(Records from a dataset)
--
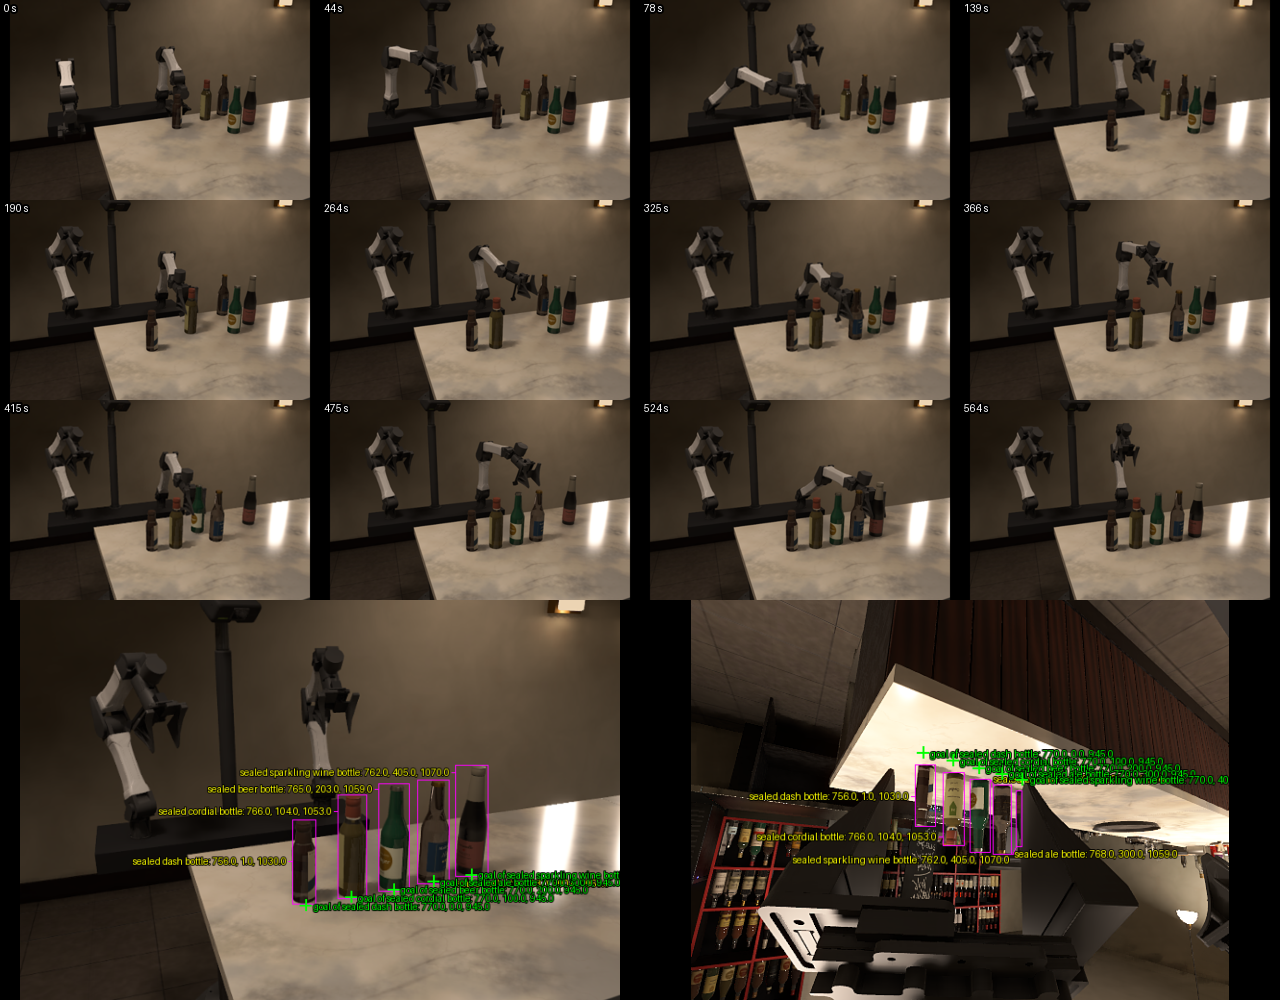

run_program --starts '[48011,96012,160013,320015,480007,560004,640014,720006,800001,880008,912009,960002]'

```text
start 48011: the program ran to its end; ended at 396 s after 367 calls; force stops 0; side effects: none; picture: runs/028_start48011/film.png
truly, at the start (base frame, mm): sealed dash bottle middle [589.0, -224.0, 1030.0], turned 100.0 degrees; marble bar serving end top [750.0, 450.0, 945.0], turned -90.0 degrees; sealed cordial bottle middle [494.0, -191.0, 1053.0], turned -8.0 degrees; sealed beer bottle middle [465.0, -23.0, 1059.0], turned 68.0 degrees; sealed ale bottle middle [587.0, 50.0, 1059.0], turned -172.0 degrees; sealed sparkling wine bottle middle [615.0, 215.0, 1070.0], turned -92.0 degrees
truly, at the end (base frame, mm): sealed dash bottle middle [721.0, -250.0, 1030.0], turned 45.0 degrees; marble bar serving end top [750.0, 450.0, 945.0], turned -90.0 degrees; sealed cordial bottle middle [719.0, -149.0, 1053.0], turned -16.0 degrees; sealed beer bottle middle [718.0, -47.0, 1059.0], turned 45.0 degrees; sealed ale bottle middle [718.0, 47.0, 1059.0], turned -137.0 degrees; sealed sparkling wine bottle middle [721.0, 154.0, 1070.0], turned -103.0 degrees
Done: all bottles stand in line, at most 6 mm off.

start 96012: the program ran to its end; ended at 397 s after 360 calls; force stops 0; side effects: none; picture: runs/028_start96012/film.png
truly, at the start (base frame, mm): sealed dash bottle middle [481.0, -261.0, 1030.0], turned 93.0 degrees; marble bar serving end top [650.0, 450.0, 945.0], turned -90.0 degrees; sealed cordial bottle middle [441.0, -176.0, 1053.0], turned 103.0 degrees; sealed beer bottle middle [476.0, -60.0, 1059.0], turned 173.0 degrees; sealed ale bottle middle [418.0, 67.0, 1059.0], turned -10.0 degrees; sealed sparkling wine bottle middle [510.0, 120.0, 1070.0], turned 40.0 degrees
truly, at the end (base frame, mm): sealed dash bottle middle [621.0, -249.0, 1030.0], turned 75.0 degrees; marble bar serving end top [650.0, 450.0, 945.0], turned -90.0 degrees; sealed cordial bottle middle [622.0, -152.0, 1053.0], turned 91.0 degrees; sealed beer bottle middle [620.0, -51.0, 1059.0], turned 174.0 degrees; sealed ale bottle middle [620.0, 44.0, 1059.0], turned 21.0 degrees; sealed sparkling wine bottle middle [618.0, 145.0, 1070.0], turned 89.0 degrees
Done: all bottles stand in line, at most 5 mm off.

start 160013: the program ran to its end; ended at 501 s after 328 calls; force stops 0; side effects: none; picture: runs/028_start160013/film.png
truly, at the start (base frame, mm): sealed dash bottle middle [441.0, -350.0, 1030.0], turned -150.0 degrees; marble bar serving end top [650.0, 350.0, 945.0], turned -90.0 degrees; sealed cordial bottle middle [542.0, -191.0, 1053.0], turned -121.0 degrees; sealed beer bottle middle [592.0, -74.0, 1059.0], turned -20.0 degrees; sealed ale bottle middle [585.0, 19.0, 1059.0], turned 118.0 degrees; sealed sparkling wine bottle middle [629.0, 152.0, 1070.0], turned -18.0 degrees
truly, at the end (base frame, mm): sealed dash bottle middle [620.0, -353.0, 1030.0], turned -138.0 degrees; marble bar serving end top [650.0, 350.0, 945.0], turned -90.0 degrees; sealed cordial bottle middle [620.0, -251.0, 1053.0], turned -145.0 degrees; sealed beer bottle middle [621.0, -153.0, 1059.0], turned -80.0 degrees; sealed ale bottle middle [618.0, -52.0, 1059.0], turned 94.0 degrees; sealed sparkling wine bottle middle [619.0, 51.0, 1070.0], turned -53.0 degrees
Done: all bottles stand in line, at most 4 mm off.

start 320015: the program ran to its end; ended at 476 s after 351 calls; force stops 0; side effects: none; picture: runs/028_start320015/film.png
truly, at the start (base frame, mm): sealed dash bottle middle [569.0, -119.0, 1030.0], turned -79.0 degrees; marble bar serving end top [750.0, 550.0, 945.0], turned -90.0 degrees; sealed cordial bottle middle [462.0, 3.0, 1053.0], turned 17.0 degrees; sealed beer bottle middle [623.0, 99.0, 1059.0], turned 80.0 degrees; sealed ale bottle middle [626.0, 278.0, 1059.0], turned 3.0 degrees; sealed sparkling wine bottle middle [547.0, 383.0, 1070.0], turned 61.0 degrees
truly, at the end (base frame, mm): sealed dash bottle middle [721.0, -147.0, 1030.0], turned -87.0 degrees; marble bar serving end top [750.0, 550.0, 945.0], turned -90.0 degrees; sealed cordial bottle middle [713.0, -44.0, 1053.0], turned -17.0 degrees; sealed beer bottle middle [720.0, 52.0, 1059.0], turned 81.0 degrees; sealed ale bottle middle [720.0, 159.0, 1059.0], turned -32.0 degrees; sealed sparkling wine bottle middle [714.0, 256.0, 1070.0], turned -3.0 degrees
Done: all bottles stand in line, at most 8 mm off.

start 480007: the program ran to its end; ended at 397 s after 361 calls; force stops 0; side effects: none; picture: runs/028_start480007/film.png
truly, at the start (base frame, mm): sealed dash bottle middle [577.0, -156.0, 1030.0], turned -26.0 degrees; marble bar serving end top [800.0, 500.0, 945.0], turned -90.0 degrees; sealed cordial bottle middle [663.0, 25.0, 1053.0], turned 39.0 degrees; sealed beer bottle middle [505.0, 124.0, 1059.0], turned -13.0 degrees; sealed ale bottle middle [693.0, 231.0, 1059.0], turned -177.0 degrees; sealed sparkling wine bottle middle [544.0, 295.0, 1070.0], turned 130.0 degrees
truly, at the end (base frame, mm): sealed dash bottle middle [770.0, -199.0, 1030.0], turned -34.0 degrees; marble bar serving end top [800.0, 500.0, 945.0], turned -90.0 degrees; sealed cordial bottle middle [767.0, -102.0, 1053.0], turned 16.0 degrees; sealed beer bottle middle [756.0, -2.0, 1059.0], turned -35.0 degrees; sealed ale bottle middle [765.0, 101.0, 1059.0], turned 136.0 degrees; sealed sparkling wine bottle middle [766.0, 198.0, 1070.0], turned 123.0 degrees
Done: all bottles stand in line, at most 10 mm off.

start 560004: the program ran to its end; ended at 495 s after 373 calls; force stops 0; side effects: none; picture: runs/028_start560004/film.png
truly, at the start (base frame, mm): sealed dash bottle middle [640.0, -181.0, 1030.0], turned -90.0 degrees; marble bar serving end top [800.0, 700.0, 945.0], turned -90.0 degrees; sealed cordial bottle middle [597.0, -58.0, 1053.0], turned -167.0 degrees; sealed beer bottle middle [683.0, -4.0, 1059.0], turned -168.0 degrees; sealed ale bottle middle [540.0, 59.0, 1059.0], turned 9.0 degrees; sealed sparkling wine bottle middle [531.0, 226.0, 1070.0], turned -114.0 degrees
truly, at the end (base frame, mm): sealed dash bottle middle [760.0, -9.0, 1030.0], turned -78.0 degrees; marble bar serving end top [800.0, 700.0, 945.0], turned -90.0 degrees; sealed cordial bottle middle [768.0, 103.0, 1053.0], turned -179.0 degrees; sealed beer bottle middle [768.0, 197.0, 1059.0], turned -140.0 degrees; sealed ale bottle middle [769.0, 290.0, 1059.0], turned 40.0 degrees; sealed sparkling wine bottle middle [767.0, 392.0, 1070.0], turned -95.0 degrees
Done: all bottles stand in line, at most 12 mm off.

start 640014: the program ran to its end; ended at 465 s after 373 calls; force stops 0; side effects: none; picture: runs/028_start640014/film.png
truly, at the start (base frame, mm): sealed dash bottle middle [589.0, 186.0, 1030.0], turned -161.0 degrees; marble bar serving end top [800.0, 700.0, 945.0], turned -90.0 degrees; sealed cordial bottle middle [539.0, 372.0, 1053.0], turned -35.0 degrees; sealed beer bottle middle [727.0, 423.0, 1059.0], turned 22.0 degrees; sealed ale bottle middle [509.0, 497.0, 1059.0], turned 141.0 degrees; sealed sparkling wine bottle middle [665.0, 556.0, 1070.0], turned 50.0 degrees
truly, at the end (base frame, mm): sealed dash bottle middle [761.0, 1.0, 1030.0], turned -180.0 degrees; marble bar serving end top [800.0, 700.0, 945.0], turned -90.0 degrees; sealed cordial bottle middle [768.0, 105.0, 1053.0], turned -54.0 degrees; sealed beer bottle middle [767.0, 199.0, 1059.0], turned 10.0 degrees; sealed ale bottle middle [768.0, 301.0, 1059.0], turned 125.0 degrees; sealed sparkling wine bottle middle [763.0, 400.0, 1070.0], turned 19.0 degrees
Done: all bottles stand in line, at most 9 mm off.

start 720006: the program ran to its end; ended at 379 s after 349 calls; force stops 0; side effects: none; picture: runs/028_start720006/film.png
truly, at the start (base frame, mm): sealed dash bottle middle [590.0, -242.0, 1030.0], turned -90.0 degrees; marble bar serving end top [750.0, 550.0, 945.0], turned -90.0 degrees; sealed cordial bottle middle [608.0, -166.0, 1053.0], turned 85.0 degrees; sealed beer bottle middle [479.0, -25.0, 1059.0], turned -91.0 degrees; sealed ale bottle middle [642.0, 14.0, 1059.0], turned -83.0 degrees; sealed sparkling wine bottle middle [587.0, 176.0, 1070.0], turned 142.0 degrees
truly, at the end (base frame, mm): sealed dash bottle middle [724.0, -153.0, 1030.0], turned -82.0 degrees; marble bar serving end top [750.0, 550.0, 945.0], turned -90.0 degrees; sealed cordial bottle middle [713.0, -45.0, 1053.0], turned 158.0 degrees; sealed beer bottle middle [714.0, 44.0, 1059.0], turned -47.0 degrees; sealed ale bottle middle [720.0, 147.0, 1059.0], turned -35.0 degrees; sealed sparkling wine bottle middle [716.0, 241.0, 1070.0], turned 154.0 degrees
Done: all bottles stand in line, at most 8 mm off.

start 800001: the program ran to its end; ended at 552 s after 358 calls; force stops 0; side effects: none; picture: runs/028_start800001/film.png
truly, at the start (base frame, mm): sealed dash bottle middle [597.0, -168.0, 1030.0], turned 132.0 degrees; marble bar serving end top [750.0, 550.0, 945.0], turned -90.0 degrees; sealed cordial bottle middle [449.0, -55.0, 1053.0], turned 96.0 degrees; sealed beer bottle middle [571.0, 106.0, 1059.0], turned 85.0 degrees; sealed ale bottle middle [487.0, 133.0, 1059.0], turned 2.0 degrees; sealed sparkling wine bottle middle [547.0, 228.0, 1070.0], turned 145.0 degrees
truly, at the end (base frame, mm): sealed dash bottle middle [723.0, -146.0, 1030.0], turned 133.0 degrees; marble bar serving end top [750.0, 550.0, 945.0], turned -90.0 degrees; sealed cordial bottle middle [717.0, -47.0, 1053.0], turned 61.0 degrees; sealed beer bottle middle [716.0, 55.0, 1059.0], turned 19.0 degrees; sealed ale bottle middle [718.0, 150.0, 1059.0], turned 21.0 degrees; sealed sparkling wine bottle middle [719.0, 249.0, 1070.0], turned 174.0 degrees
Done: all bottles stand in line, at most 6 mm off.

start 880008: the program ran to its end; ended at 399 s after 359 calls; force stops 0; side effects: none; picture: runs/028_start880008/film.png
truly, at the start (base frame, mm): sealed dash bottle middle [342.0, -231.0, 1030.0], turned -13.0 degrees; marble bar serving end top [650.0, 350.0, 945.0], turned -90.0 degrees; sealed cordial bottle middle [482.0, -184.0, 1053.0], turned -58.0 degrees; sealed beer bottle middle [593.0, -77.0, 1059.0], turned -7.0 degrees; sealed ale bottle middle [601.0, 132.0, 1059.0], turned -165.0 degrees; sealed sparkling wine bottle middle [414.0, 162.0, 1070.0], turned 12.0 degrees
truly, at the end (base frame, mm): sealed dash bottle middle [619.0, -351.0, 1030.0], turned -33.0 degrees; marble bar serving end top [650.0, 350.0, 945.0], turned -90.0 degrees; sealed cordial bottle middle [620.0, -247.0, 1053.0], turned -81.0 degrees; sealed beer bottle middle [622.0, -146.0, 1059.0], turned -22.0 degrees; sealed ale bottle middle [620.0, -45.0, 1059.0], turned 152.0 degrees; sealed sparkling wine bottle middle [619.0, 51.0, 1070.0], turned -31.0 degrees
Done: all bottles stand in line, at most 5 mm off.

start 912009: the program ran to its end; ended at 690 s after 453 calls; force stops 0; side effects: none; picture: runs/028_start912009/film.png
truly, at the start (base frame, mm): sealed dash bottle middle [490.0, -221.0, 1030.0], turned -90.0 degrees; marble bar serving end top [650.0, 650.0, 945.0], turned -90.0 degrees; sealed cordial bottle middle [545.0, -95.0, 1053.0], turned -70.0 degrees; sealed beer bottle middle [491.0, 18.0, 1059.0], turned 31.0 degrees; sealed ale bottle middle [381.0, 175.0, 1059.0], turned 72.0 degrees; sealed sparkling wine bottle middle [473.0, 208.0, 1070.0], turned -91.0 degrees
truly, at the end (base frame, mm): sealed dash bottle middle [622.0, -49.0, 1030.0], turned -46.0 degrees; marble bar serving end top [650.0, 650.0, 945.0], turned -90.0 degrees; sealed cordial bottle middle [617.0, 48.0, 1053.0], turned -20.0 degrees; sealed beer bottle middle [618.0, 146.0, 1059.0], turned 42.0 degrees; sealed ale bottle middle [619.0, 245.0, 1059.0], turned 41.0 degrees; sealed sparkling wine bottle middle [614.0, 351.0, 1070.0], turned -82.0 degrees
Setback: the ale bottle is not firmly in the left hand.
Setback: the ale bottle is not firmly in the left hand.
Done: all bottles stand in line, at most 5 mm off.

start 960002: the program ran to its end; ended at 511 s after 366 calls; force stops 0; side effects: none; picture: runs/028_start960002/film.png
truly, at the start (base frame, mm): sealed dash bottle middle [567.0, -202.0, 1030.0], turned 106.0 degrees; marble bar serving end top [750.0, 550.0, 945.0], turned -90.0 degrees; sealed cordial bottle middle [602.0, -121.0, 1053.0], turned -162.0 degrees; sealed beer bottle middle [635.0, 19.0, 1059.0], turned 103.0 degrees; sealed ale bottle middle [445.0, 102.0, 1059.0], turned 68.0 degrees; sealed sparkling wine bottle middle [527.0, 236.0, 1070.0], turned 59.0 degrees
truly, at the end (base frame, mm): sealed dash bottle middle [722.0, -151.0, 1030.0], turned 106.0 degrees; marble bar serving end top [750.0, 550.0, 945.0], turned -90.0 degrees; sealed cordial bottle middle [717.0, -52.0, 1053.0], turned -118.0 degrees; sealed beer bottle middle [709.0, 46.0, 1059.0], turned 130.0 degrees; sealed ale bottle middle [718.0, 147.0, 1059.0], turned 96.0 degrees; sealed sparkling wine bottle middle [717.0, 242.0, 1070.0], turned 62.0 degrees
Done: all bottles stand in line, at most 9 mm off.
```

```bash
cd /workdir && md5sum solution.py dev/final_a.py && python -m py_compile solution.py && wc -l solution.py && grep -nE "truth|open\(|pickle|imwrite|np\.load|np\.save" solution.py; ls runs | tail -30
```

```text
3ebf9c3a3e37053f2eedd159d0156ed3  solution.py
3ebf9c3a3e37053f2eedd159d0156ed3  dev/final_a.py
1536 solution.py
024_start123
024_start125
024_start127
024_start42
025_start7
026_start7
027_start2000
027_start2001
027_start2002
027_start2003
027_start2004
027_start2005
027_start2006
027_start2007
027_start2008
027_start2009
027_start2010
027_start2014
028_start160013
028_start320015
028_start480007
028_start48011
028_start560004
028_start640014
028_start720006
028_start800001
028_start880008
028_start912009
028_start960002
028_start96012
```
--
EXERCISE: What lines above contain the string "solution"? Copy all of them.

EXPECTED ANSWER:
cd /workdir && md5sum solution.py dev/final_a.py && python -m py_compile solution.py && wc -l solution.py && grep -nE "truth|open\(|pickle|imwrite|np\.load|np\.save" solution.py; ls runs | tail -30
3ebf9c3a3e37053f2eedd159d0156ed3  solution.py
1536 solution.py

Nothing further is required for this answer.